Thanks to his method, which Coué once called his ‘trick’ patients of all sorts would come to visit him. The list of ailments included kidney problems, diabetes, memory loss, stammering, weakness, atrophy and all sorts of physical and mental illnesses. According to one of his journal entries (1916), he apparently cured a patient of a uterus prolapse as well as migraines. Cyrus Harry Brooks (1890–1951), author of various books on Coué, claimed the success rate of his method was around 93%.

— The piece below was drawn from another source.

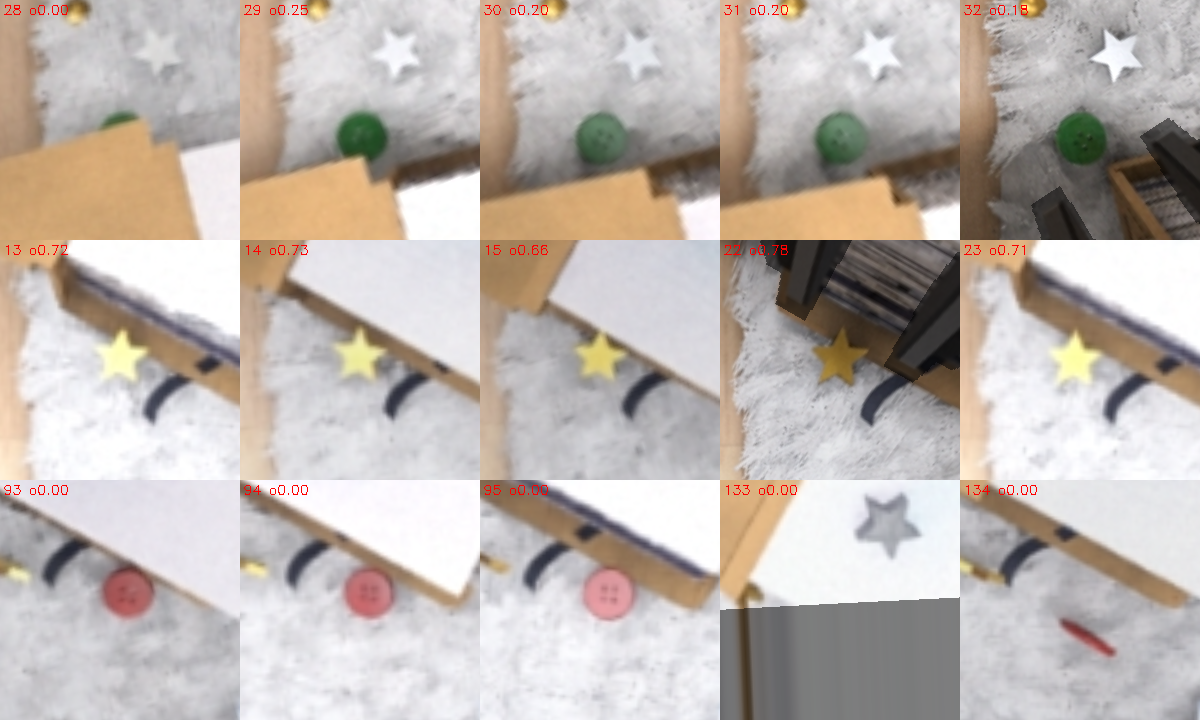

Despite these apparent successes, many remained sceptical however. After Coué made a trip to Boston, the Boston Herald waited six months and then revisited the patients he ‘cured’ and found most initially felt better but soon returned to whatever ailments they previously had. Few of the patients would criticise him however, stating he seemed incredibly sincere in what he tried to do.

Nonetheless, the Herald reporter concluded that any benefit from Coué's method seemed to be temporary and might be explained by being caught up in the moment during one of Coué's events.

Despite these criticisms, Coué was indeed very sincere, and treated as many patients as he could, in groups, free of charge.  His Lorraine Society of Applied Psychology was considered to represent a second Nancy School (an establishment centred on hypnosis and psychotheraby, set up in 1866 by Coué’s former teacher, Ambroise-Auguste Liébeault).  After a lifetime of work in psychology and pharmacy, Coué died on 2nd July 1926, aged sixty-nine.